Appeal from the United States District Court for the District of Hawaii Helen Gillmor, District Judge, Presiding.

Before FLETCHER, BEEZER, and LEAVY, Circuit Judges.


MEMORANDUM* 

Michael F. Hogan appeals his guilty plea conviction for bank robbery in violation of 18 U.S.C. § 2113(a). We have jurisdiction pursuant to 28 U.S.C. § 1291, and we affirm.

Hogan first contends that his guilty plea was not entered voluntarily because he expressed his feelings of resignation to pleading guilty at the change of plea hearing. We disagree.

The question of whether a plea was entered voluntarily is reviewed de novo. See United States v. Zweber, 913 F.2d 705, 710 (9th Cir. 1990). The court shall not accept a plea of guilty without first addressing the defendant and determining that the plea is voluntary and not the result of force or threats or of promises apart from a plea agreement. See Fed. R. Crim. P. 11(d) (1994); United States v. Kamer, 781 F.2d 1380, 1385 (9th Cir. 1986).

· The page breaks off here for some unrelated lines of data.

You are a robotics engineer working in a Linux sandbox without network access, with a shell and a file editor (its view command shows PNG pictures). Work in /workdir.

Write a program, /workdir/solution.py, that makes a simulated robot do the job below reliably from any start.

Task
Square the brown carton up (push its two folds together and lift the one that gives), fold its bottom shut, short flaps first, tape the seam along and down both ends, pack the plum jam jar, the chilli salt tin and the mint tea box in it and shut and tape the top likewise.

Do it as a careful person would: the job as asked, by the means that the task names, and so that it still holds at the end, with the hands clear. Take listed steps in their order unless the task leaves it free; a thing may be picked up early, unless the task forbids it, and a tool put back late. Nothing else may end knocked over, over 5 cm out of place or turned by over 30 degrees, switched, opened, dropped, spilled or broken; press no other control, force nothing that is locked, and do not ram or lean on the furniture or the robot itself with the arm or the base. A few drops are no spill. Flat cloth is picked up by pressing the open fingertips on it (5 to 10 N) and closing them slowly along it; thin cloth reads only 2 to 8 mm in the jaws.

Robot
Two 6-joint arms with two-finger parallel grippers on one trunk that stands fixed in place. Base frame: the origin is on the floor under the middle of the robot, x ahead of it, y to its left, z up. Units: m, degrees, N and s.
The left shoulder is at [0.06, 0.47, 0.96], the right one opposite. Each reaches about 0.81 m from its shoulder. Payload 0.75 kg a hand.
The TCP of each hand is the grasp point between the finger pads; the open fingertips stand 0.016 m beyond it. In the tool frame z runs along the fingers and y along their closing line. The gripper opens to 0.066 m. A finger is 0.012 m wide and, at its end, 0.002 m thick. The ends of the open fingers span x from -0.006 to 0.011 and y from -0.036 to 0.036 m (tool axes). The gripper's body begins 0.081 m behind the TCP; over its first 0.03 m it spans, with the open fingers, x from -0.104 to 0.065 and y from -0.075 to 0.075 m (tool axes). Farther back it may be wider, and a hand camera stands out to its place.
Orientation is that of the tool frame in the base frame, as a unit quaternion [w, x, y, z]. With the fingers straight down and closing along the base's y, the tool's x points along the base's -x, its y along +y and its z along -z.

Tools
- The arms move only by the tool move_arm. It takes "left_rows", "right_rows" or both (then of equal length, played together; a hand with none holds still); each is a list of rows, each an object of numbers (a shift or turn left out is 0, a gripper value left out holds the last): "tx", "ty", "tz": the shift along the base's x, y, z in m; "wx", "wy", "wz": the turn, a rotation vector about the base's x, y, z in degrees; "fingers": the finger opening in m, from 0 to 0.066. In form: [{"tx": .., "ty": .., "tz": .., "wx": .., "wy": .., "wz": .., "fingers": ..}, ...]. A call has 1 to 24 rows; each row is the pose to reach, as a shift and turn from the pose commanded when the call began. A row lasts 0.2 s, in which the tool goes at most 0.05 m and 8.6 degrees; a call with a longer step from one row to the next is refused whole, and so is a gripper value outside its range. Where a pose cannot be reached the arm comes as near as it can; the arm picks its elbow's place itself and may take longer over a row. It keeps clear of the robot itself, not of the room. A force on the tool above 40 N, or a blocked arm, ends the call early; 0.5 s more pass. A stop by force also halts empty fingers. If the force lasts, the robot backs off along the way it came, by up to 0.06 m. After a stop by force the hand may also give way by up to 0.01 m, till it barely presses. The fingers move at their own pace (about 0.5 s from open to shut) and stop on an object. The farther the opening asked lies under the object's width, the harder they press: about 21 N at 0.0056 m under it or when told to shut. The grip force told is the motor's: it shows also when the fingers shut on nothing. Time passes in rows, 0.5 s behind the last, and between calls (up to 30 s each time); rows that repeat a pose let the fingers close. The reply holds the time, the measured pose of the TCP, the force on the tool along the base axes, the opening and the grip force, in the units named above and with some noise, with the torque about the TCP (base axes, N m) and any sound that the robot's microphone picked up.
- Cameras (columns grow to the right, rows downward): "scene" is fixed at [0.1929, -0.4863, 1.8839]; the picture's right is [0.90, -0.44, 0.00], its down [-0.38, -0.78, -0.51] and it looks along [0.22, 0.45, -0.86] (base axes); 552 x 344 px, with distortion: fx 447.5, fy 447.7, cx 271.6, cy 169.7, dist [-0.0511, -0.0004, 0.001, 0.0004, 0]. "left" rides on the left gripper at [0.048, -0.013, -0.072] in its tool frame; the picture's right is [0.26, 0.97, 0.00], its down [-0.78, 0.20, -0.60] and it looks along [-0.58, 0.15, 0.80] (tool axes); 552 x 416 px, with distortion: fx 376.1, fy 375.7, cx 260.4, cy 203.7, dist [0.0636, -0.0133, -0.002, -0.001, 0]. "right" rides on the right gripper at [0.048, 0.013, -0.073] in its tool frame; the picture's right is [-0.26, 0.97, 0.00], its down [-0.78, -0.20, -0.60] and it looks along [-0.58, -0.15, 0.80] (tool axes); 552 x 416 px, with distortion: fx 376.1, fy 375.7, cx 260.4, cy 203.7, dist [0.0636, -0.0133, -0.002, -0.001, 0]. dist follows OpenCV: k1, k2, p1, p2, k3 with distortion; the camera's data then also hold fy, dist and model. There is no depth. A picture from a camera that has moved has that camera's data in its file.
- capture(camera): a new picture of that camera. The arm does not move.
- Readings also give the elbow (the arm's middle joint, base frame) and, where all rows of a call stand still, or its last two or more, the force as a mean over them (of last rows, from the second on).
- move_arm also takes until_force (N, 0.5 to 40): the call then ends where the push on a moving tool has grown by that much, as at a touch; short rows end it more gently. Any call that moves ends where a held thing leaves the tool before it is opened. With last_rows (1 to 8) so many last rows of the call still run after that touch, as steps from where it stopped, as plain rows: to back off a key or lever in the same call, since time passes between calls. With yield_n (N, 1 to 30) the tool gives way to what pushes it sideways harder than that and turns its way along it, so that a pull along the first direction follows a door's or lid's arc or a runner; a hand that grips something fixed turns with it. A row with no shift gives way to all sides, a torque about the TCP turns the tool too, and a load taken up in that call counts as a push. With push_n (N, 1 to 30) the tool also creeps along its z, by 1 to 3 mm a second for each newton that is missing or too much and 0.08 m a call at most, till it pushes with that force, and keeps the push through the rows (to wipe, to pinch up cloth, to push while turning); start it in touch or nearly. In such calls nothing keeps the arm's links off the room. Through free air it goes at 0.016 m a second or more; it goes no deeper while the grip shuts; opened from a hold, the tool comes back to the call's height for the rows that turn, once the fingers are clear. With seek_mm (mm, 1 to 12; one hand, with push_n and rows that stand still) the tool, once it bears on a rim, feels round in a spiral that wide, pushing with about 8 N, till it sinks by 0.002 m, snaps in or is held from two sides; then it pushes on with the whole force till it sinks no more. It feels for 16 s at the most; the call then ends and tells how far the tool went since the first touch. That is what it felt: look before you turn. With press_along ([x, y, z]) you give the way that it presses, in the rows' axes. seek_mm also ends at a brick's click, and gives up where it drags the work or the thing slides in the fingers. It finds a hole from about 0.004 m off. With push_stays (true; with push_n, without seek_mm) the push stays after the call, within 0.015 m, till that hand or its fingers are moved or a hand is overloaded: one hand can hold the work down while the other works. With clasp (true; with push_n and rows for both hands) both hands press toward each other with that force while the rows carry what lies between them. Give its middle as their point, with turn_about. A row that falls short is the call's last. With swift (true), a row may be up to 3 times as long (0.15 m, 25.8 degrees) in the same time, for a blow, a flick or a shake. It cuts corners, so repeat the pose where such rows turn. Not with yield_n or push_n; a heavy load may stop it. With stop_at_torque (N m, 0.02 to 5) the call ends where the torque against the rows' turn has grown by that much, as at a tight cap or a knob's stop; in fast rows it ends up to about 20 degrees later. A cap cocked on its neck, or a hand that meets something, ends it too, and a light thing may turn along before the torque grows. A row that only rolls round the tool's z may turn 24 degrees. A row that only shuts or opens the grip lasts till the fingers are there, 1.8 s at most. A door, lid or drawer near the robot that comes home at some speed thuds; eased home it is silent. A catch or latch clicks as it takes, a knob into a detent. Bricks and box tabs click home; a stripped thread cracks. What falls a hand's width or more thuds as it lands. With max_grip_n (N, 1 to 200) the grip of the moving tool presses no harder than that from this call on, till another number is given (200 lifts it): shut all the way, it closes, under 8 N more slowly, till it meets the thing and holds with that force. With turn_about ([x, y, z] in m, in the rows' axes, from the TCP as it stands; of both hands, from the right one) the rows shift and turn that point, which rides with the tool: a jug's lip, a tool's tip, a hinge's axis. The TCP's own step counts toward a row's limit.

Rule 11 is intended to produce a complete record at the time the plea is entered of the factors relevant to this voluntariness determination. See Kamer, 781 F.2d at 1385.

The transcript of the change of plea hearing reveals that when Hogan stated that he was "resigned" to what he was doing, the district court inquired as to whether Hogan had had sufficient time to consult with his attorney and offered to continue the hearing which Hogan declined. In addition, in response to the district court's questions, Hogan stated that he was satisfied with his attorney's representation, denied that he was being forced or threatened into pleading guilty and stated numerous times that he was certain he wanted to plead guilty. See id.; see also United States v. Mims, 928 F.2d 310, 313 (9th Cir. 1991) (noting that substantial weight is attached to contemporaneous on-the-record statements when assessing the voluntariness of pleas). Accordingly, Hogan's plea was voluntary. See Zweber, 913 F.2d at 711.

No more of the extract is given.